IN CINEMAS: DRIVE ANGRY 3D
We all know Nic Cage has made some bad movies in the last decade; it was just a fact of life until Drive Angry (or Drive Angry 3D depending on which poster you believe) came along and wrecked the grade boundary. Directly targeting your average Aint It Cool devotee, who would probably happily classify it as “a genre homage” or “a retrograde experiment” or whatever other phrases Tarantino used to excuse being rubbish, Drive Angry is so fucking dreadful that you yearn for the simple, sincere awfulness of something like National Treasure.
KATE HUDSON HAS MADE A FILM ABOUT A WEDDING, IN OTHER NEWS: WEDNESDAY STILL FOLLOWS TUESDAY
Starring Kate Hudson alongside a toddler’s head with a woman’s body (Ginnifer Goodwin), Something Borrowed continues the recent romcom formula of two female leads fighting over one completely characterless auxiliary male (here played by the mighty Colin Egglesfield) while a popular comedy actor (John Krasinski) desperately attempts to bring the LOLs in the margins.

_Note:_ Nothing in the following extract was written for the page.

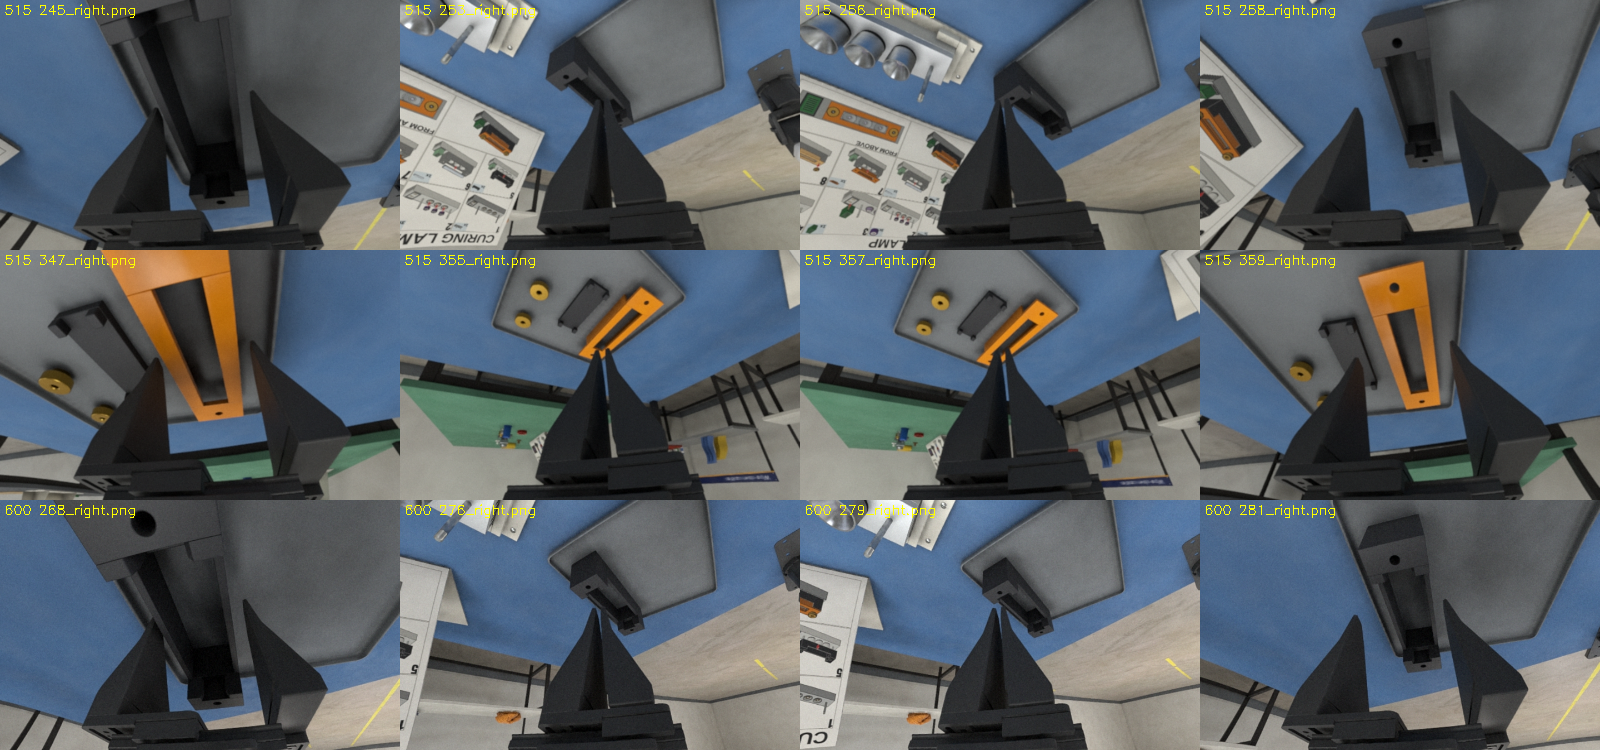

Looks like we’re in for another 27 Dresses, huzzah.
$65 MILLION SPIDER-MAN MUSICAL STILL CRAP
The most expensive Broadway production of all time, Spider-man: Turn Off The Dark, is now being re-written less than a month before its scheduled premiere after reviews declared it to be several times worse than 9/11. The U2 score is also being improved (if such a thing is possible) by producer Steve Lillywhite. Meanwhile, tickets continue to sell for upwards of $200, presumably to people who figure they might as well have the worst night of their life sooner rather than later.
ROBERT DOWNEY JR. CAST IN INHERENT VICE, IRONY SPOTTED BY EVERYONE
Billionaire heiress Megan Ellison all but saved auteur-de-jour Paul Thomas Anderson’s career last week when she agreed to fund both his perilous Scientology movie The Master (did I say Scientology? I meant an unrelated, fictional cult) and his upcoming Thomas Pynchon adaptation Inherent Vice. Now Robert Downey Jr. is said to be considering a leading role in the latter, as detective Doc Sportello. That’s if he can find the time between the next half dozen shit Marvel movies.